I'd been feeling very sorry for myself and my house and (above all) my beautiful beloved maples--I've looked at that front tree for eleven years, through thick and thin, and it may never be the same again, may not even survive, may have to be cut down. I love that tree and I fear for it. I hate being away from home. My kids are with their father, and I am without roots or routine, and I hate that too.

But then I watched the news: the dairy farmers may lose everything. If the cows aren't milked, they'll dry up. TV last night showed a Christmas tree farmer standing in his devastated field, saying "It's all gone. All of it. I did my crying last night." And I thought of the orchards--this is a great area for apples --and the sugarbushes. All that careful work lost; whole farms will be wiped out. I thought of the birds and wild beasts, who will die in their thousands. I thought of the families trying to figure out how to eat when they can't cook, especially the poor. There's not much ready-cooked that they can afford.

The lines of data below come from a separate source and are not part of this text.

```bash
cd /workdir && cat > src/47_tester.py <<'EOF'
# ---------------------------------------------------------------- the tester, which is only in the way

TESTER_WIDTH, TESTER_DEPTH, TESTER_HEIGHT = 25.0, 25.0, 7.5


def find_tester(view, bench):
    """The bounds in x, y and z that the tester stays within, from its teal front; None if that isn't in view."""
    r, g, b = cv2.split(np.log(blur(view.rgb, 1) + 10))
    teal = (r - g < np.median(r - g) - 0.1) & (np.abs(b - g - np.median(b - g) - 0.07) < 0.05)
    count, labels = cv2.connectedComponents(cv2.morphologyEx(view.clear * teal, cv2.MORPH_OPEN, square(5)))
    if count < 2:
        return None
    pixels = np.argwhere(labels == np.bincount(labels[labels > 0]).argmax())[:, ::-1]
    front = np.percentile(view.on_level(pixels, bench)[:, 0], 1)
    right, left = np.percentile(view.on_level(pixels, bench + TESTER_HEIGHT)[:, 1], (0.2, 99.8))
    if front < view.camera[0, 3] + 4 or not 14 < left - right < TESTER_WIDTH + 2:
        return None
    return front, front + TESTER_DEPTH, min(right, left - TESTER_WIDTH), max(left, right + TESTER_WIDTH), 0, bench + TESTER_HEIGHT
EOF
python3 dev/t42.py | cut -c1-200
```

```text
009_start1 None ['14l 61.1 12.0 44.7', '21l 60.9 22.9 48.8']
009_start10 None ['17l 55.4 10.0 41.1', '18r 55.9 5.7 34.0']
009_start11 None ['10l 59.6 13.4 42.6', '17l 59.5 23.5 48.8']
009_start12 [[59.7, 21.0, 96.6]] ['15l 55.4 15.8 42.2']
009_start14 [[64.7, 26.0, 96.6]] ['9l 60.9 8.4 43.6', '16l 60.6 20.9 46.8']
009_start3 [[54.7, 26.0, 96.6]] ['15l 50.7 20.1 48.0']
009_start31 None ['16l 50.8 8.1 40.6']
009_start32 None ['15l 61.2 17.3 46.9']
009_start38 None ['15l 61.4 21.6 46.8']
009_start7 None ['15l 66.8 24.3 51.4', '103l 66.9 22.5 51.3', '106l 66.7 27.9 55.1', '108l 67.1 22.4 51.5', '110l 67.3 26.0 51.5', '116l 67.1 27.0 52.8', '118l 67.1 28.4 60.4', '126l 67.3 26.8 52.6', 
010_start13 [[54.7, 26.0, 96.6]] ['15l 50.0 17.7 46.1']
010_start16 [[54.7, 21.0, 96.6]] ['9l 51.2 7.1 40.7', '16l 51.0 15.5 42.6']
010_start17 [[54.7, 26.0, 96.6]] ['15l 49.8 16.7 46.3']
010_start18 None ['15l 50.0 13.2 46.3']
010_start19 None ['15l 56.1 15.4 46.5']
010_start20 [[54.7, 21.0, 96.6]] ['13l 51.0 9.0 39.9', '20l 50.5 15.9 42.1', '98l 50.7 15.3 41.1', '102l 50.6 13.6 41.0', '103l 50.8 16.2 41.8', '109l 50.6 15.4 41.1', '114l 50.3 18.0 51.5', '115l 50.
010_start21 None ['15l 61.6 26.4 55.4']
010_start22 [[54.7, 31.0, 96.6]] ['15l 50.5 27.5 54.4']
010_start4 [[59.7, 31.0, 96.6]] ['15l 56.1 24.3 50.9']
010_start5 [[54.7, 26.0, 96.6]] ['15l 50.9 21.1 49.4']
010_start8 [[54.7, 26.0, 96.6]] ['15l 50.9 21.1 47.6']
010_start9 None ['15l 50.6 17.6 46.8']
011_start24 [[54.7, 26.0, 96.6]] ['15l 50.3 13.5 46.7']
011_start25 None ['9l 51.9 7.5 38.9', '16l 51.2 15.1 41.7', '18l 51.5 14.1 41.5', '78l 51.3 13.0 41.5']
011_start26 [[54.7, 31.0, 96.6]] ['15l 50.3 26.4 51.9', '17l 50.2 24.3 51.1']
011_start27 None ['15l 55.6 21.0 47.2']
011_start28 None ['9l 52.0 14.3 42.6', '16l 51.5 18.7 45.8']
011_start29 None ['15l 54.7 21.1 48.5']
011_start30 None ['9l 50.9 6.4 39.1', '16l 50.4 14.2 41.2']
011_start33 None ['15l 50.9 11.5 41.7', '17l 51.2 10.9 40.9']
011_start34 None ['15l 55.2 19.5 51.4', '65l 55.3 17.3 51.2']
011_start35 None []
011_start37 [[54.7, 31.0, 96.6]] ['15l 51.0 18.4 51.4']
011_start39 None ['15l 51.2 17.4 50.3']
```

I thought of those who are fighting for the rest of us. The hydro workers have been putting in 18-hour days, trying to repair downed lines and clear fallen trees and branches. It's physically exhausting work, laboriously knocking ice off lines and transformers, sawing up and hauling off branches and trees, and it's miserably cold and damp out there. Thank God, relief workers are coming in from electric utilities in the U.S., hundreds of cherrypickers on their way (thank you! thank you!) And they've called out the military. But still, the sheer endlessness of it, and the discouragement, must be daunting. You fix a line and a block gets its power back, and two minutes later there's a CRACK down the street and there goes the line again. All you can do is swear and try again.

I can set aside my own worries and sense of uprootedness because I am warm and safe and fed, and so are my children. All I can do now is to pray: that the weather ends, that the devastation is less bad than it looks right now, that the trees' suffering ends soon--they sound human and hurting as they groan and break. This is a city of trees, and it hurts the soul to look at them.

I suppose there's the Obligatory Theological Uplift: It really does help to get your nose out of your own navel and look around; others are suffering more--almost always, others are suffering more!--and remembering that, and sinking your own troubles into caring about them, is the best way of coping with your own anxiety. Very true. I've found that out yet again.

But mostly: all you can do sometimes is pray. That's where we are now, in this corner of the world. Please pray for us in eastern Ontario and western Quebec, especially for the great suffering city of Montreal. Pray also for New England, which has been hit hard in places, and pray that the storm does less harm in the Maritimes, which is where it's headed now.

Lord have mercy. Christ have mercy. Lord have mercy.